Answer :
Certainly! Let's go through the genetic cross scenarios step-by-step:
First Scenario:
- We have a heterozygous male with the genotype Ww and a homozygous recessive female with the genotype ww.
- We use a Punnett square to determine the possible genotypes of their offspring.
[tex]\[
\begin{array}{|c|c|c|}
\hline & W & w \\
\hline w & Ww & ww \\
\hline w & Ww & ww \\
\hline
\end{array}
\][/tex]
- Looking at the Punnett square:
- Two squares show the genotype Ww (heterozygous).
- Two squares show the genotype ww (homozygous recessive).
- Therefore, out of the four possible outcomes, two are heterozygous (Ww).
- The probability that an offspring will be heterozygous (Ww) is:
[tex]\( \frac{2}{4} = \frac{1}{2} \)[/tex] or 50%.
Second Scenario:
- We have a heterozygous individual Ww crossed with a homozygous dominant individual WW.
- Again, using a Punnett square:
[tex]\[
\begin{array}{|c|c|c|}
\hline & W & w \\
\hline W & WW & Ww \\
\hline W & WW & Ww \\
\hline
\end{array}
\][/tex]
- In this Punnett square:
- Two squares show the genotype WW (homozygous dominant).

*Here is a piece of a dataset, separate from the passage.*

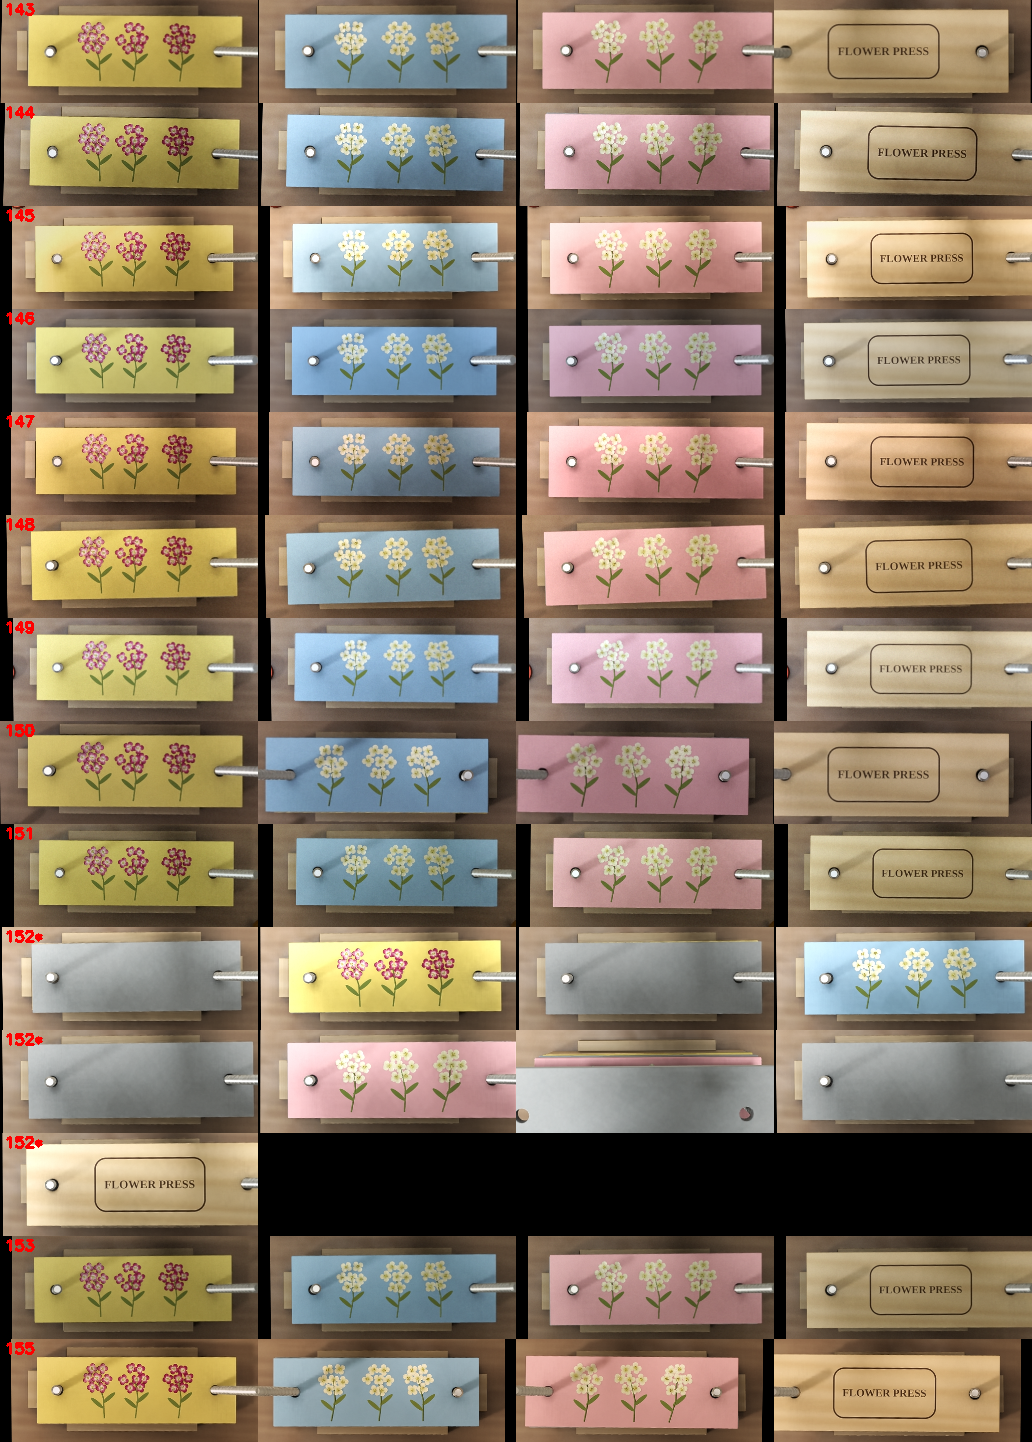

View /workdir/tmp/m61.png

- Two squares show the genotype Ww (heterozygous).
- None of the squares shows ww (homozygous recessive).
- Therefore, the probability of having a homozygous recessive offspring (ww) is:
[tex]\( 0 \)[/tex] or 0%.
So, from the given scenarios:
1. The probability of having heterozygous offspring from the first cross is 50% or [tex]\( \frac{1}{2} \)[/tex].
2. The probability of having a homozygous recessive offspring from the second cross is 0%.
First Scenario:
- We have a heterozygous male with the genotype Ww and a homozygous recessive female with the genotype ww.
- We use a Punnett square to determine the possible genotypes of their offspring.
[tex]\[
\begin{array}{|c|c|c|}
\hline & W & w \\
\hline w & Ww & ww \\
\hline w & Ww & ww \\
\hline
\end{array}
\][/tex]
- Looking at the Punnett square:
- Two squares show the genotype Ww (heterozygous).
- Two squares show the genotype ww (homozygous recessive).
- Therefore, out of the four possible outcomes, two are heterozygous (Ww).
- The probability that an offspring will be heterozygous (Ww) is:
[tex]\( \frac{2}{4} = \frac{1}{2} \)[/tex] or 50%.
Second Scenario:
- We have a heterozygous individual Ww crossed with a homozygous dominant individual WW.
- Again, using a Punnett square:
[tex]\[
\begin{array}{|c|c|c|}
\hline & W & w \\
\hline W & WW & Ww \\
\hline W & WW & Ww \\
\hline
\end{array}
\][/tex]
- In this Punnett square:
- Two squares show the genotype WW (homozygous dominant).
- Two squares show the genotype Ww (heterozygous).
- None of the squares shows ww (homozygous recessive).
- Therefore, the probability of having a homozygous recessive offspring (ww) is:
[tex]\( 0 \)[/tex] or 0%.
So, from the given scenarios:
1. The probability of having heterozygous offspring from the first cross is 50% or [tex]\( \frac{1}{2} \)[/tex].
2. The probability of having a homozygous recessive offspring from the second cross is 0%.